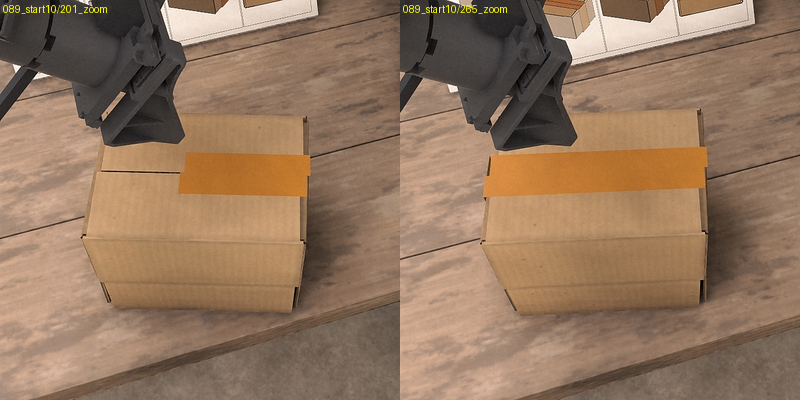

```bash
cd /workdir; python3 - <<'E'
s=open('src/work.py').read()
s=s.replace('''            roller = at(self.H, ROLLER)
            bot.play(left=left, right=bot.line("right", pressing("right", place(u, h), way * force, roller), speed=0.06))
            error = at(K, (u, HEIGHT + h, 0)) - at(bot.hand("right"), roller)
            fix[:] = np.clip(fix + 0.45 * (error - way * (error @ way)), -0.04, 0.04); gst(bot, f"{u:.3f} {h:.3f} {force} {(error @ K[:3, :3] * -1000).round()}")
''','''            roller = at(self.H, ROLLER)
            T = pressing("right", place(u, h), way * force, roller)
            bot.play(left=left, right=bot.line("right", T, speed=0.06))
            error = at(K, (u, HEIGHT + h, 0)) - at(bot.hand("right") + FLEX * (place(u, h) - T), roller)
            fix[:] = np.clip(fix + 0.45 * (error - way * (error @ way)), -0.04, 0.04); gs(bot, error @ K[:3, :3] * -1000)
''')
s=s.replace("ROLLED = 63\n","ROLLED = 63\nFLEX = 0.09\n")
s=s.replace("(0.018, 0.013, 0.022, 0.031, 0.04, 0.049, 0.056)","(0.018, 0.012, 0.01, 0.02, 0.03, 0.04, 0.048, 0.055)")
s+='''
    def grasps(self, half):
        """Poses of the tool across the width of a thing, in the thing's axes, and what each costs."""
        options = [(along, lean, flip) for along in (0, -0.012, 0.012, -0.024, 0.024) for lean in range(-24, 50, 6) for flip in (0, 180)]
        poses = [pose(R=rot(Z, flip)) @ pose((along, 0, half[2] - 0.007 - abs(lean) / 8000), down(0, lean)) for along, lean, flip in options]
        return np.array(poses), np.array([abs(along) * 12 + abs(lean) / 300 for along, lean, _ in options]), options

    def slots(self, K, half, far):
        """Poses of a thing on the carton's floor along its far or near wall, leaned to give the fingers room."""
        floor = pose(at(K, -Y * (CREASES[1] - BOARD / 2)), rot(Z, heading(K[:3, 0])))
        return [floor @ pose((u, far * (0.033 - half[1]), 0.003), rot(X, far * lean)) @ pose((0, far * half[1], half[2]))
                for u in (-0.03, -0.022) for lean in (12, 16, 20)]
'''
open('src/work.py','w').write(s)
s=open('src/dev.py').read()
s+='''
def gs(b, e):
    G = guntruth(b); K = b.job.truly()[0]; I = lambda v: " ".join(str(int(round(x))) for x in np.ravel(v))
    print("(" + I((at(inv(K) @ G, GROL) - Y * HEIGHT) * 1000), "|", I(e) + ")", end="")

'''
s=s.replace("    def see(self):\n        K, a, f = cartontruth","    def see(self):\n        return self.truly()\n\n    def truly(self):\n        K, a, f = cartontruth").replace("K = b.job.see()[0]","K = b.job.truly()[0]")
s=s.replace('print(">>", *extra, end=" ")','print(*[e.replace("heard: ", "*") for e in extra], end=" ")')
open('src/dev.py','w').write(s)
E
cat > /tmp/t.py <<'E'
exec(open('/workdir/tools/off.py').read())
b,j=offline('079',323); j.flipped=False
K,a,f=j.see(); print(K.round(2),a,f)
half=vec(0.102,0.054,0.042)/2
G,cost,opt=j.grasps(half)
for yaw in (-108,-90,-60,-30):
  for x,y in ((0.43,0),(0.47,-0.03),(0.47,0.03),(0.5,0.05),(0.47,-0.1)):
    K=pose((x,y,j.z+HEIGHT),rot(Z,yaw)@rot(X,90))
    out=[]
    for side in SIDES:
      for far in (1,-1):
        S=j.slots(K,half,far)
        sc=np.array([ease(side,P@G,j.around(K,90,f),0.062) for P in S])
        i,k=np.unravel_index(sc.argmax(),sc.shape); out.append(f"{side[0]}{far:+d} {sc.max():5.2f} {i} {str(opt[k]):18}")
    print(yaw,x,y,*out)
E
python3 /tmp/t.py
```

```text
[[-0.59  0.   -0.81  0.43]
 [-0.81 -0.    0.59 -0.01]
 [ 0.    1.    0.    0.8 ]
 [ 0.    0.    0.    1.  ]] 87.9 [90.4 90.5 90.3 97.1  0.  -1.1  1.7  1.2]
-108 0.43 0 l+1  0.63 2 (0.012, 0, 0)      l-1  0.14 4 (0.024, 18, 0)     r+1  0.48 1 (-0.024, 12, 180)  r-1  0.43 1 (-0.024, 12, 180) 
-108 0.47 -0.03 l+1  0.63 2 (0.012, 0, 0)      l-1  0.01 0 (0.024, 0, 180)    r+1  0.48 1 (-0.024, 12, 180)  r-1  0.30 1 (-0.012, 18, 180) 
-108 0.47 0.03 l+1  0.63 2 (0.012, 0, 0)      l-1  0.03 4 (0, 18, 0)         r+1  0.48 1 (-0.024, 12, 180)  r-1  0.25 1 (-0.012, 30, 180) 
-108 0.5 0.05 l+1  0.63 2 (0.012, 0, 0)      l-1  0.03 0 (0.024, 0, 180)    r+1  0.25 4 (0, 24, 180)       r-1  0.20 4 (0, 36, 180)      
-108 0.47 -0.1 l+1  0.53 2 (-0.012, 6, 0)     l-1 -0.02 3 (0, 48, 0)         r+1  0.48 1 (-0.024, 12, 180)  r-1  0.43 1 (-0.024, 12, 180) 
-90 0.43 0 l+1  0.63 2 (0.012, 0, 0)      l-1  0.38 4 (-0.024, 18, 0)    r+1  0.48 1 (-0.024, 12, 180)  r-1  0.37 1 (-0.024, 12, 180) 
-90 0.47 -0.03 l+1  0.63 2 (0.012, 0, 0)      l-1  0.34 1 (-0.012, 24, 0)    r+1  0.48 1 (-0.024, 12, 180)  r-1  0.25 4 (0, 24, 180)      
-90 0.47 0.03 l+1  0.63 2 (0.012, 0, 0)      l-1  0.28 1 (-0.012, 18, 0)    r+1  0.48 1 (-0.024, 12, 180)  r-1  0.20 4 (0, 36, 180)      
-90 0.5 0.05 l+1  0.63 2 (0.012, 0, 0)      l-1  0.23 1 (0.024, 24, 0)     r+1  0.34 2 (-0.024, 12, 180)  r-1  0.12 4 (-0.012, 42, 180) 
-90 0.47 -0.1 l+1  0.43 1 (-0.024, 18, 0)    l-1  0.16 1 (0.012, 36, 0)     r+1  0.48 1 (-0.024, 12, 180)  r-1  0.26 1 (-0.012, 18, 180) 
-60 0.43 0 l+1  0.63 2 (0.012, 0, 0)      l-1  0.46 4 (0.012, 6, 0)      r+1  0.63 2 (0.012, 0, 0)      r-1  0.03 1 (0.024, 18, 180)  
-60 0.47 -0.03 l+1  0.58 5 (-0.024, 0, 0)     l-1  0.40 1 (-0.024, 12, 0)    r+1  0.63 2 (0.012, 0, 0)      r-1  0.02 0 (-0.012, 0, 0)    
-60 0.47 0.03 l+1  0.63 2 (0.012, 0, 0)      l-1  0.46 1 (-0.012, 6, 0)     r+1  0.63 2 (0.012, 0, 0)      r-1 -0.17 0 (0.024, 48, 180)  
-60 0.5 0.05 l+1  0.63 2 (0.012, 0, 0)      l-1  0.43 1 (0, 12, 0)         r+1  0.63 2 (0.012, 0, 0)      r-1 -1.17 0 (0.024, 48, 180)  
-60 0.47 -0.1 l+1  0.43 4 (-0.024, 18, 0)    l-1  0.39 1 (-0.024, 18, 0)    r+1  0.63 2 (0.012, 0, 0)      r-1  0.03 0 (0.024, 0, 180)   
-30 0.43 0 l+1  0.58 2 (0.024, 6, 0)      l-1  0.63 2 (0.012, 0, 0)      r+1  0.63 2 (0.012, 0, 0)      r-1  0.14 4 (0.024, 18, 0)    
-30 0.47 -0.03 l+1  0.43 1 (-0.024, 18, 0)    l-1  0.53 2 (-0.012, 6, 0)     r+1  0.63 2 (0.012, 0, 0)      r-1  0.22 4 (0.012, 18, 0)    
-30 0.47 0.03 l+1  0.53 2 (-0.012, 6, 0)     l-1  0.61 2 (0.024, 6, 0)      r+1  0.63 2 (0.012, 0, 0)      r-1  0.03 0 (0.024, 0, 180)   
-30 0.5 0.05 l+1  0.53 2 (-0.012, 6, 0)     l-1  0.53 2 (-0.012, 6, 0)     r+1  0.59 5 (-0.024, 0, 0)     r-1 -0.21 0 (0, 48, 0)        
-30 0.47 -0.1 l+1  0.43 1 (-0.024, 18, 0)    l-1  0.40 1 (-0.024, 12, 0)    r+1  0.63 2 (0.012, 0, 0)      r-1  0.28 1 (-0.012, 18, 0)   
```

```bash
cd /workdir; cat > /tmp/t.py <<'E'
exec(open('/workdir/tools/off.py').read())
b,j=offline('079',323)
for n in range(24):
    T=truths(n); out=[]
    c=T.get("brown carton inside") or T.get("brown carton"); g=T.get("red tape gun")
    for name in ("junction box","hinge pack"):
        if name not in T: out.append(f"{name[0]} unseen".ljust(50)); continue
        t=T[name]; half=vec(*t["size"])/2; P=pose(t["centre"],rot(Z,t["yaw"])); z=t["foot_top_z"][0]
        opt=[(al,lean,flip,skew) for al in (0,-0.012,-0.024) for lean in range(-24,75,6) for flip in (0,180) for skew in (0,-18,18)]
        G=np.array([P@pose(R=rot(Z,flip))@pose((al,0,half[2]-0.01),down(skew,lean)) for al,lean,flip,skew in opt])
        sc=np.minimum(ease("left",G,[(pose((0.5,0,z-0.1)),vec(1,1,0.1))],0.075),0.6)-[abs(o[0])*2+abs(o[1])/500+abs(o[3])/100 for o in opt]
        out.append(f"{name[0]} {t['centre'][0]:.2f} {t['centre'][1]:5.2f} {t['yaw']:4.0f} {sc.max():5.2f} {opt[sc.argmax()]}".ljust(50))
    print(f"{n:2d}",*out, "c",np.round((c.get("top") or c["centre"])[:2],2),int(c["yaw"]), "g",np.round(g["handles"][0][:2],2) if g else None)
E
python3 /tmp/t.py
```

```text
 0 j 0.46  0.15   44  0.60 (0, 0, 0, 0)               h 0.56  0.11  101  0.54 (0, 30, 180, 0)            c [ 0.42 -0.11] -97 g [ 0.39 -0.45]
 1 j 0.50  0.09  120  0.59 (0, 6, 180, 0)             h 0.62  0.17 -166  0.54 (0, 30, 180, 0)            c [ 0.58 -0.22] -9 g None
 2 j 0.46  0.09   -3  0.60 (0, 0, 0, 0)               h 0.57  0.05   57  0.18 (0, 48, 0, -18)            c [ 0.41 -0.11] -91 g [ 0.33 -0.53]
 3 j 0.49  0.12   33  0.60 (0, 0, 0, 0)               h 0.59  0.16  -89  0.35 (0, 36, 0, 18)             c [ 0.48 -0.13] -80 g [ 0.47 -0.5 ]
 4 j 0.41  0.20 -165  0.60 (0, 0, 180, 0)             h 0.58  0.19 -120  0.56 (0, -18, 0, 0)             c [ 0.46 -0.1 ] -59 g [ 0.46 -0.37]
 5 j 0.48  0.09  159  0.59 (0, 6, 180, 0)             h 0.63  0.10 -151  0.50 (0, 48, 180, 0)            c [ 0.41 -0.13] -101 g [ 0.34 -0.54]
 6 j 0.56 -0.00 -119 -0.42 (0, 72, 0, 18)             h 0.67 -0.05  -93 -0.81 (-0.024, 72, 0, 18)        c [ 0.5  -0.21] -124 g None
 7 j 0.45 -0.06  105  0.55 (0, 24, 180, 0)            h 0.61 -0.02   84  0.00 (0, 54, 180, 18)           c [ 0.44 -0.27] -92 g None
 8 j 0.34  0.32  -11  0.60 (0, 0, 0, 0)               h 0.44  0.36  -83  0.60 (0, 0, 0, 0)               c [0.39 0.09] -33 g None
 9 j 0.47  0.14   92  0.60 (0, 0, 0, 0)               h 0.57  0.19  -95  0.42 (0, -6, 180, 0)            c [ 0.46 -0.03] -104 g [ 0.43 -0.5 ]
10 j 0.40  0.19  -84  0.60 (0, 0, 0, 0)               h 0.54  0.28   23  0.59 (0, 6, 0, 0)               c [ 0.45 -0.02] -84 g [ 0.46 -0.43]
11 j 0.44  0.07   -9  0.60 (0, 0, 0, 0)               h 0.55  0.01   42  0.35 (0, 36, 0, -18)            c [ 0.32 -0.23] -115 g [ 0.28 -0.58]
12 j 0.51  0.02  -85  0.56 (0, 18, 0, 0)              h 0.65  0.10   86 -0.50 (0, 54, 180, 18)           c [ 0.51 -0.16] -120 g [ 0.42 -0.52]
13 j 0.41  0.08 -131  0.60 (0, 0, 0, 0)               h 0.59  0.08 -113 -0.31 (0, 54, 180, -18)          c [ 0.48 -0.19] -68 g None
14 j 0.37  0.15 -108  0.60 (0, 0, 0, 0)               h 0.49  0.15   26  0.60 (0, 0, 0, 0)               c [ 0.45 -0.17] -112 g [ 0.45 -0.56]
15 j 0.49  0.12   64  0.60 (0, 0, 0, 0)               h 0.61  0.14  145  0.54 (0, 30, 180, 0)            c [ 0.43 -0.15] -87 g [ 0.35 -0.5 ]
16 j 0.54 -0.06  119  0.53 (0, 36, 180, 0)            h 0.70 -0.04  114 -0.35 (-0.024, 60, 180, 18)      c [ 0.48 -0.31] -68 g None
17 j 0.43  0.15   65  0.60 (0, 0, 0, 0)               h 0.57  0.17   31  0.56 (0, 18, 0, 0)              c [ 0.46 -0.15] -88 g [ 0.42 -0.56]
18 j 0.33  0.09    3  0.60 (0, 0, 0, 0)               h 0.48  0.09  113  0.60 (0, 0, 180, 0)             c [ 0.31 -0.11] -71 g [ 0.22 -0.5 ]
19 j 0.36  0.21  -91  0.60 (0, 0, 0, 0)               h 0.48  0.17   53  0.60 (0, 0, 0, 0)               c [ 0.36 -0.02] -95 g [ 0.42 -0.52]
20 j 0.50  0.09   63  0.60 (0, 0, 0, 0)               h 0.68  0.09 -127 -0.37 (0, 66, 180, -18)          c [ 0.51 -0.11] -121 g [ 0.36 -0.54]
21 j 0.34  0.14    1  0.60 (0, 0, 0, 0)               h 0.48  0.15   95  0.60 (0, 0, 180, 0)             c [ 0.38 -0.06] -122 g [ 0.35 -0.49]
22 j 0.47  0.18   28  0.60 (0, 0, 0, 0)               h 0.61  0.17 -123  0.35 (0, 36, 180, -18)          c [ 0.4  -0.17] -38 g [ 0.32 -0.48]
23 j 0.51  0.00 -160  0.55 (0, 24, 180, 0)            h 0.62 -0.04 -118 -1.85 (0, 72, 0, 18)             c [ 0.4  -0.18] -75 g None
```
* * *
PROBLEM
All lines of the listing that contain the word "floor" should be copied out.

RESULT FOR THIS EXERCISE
        """Poses of a thing on the carton's floor along its far or near wall, leaned to give the fingers room."""
        floor = pose(at(K, -Y * (CREASES[1] - BOARD / 2)), rot(Z, heading(K[:3, 0])))
        return [floor @ pose((u, far * (0.033 - half[1]), 0.003), rot(X, far * lean)) @ pose((0, far * half[1], half[2]))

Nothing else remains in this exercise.